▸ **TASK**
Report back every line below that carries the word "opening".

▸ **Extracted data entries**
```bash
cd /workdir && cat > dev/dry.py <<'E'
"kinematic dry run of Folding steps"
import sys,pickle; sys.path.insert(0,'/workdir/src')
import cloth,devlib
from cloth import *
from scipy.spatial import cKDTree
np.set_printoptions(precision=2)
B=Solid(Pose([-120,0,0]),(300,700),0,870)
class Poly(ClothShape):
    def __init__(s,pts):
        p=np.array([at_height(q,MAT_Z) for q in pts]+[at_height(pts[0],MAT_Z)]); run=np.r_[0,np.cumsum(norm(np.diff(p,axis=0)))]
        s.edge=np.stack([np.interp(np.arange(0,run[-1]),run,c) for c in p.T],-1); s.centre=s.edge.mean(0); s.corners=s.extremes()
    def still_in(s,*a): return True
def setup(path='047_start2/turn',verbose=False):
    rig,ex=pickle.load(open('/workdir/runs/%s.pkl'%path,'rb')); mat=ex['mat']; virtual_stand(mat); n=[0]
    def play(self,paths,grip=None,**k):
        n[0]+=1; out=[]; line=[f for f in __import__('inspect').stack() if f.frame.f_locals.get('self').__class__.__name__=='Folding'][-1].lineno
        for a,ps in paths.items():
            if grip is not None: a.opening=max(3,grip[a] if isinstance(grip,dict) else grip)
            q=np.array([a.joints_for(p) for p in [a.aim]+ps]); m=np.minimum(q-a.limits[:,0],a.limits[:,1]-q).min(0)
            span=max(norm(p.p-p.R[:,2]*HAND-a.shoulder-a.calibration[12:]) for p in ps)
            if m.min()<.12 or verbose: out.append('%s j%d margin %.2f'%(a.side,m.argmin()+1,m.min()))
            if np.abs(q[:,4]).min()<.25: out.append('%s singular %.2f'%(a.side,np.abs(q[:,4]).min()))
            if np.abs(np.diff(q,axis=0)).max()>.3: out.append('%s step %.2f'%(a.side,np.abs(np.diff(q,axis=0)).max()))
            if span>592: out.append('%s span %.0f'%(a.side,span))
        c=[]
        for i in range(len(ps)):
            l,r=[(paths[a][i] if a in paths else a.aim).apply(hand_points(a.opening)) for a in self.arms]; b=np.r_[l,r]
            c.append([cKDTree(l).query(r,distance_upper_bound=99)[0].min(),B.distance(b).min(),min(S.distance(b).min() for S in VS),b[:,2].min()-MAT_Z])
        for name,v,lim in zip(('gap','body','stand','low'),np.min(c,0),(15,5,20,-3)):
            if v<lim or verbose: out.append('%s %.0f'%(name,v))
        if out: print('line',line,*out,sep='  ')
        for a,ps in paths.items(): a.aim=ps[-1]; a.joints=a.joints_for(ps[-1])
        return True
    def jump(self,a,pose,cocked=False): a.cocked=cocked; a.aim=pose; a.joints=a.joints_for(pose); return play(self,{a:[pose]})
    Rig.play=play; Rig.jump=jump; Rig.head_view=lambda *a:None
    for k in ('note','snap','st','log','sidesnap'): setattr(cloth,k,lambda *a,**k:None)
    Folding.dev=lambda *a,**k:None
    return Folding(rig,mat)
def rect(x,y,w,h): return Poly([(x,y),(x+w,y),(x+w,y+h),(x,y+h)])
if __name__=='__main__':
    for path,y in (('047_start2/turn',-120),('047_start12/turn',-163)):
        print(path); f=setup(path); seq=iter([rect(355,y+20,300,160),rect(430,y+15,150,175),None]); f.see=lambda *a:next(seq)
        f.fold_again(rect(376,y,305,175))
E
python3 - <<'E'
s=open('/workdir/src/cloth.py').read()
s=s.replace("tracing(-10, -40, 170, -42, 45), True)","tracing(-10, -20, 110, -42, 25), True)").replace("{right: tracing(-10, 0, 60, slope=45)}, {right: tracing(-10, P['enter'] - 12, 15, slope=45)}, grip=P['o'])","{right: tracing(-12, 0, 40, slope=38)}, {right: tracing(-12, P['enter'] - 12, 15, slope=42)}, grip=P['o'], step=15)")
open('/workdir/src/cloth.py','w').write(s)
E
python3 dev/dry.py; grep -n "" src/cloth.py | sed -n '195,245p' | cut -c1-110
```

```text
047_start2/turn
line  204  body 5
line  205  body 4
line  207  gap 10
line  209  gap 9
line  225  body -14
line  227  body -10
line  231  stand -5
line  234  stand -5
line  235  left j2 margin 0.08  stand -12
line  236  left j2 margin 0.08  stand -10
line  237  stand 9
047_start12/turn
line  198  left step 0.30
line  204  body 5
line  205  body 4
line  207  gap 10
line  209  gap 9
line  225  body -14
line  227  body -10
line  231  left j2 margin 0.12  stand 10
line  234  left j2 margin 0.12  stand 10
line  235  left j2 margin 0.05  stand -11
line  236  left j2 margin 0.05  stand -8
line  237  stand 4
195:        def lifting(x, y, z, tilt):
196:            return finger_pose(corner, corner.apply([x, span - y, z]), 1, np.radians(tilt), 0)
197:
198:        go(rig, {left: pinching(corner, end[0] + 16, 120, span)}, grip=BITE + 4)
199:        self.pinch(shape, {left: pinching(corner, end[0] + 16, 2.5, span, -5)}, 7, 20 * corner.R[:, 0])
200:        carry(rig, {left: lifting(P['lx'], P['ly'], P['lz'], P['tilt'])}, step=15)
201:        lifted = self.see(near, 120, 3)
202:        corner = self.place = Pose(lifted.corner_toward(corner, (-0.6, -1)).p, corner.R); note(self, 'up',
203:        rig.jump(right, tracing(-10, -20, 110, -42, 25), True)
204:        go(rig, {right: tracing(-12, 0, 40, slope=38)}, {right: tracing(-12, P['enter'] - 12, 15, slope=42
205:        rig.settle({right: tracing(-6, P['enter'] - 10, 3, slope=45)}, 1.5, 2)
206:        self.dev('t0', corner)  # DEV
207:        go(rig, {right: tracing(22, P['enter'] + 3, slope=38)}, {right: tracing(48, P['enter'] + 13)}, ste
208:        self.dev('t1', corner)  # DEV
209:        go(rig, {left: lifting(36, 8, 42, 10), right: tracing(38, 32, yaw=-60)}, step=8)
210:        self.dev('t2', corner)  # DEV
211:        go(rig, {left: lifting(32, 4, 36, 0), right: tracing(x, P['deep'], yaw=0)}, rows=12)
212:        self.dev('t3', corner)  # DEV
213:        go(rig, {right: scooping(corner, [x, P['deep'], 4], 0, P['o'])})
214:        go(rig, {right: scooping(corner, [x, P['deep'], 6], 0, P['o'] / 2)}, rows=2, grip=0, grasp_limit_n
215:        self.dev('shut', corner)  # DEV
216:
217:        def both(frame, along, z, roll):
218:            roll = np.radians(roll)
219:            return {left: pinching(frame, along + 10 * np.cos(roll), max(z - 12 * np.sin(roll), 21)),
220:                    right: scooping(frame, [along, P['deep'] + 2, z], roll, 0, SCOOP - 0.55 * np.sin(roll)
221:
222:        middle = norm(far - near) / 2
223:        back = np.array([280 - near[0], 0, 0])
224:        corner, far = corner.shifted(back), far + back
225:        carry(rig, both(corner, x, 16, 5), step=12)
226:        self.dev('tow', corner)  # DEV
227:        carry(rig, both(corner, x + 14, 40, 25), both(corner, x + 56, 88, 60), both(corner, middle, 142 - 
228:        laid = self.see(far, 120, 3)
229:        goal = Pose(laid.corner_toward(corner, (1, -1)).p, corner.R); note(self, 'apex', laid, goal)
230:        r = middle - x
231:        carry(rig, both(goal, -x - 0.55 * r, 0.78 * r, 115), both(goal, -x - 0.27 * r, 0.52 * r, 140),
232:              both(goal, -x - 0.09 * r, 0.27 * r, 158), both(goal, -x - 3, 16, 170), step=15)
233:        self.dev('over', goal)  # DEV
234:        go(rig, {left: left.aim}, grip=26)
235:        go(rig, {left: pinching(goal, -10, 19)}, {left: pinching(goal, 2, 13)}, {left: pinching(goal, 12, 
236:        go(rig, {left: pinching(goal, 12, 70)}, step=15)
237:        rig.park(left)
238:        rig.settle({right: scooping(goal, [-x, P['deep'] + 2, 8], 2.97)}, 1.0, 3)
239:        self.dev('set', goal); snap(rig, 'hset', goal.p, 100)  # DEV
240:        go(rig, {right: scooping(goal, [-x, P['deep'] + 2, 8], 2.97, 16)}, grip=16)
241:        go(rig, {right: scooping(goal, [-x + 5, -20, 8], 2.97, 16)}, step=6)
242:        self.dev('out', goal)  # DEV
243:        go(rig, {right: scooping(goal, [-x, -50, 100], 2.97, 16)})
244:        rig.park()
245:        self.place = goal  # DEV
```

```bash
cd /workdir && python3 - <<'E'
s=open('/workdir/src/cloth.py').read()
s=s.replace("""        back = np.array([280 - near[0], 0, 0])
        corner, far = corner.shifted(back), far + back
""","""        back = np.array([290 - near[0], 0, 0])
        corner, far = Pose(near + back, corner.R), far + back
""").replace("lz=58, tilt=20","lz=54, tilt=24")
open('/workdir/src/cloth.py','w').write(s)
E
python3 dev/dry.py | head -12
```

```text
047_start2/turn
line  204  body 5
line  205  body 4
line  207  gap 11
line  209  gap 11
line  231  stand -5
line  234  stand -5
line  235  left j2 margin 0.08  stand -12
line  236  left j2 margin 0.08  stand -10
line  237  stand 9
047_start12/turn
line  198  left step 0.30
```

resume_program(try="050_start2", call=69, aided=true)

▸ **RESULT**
            if grip is not None: a.opening=max(3,grip[a] if isinstance(grip,dict) else grip)
            l,r=[(paths[a][i] if a in paths else a.aim).apply(hand_points(a.opening)) for a in self.arms]; b=np.r_[l,r]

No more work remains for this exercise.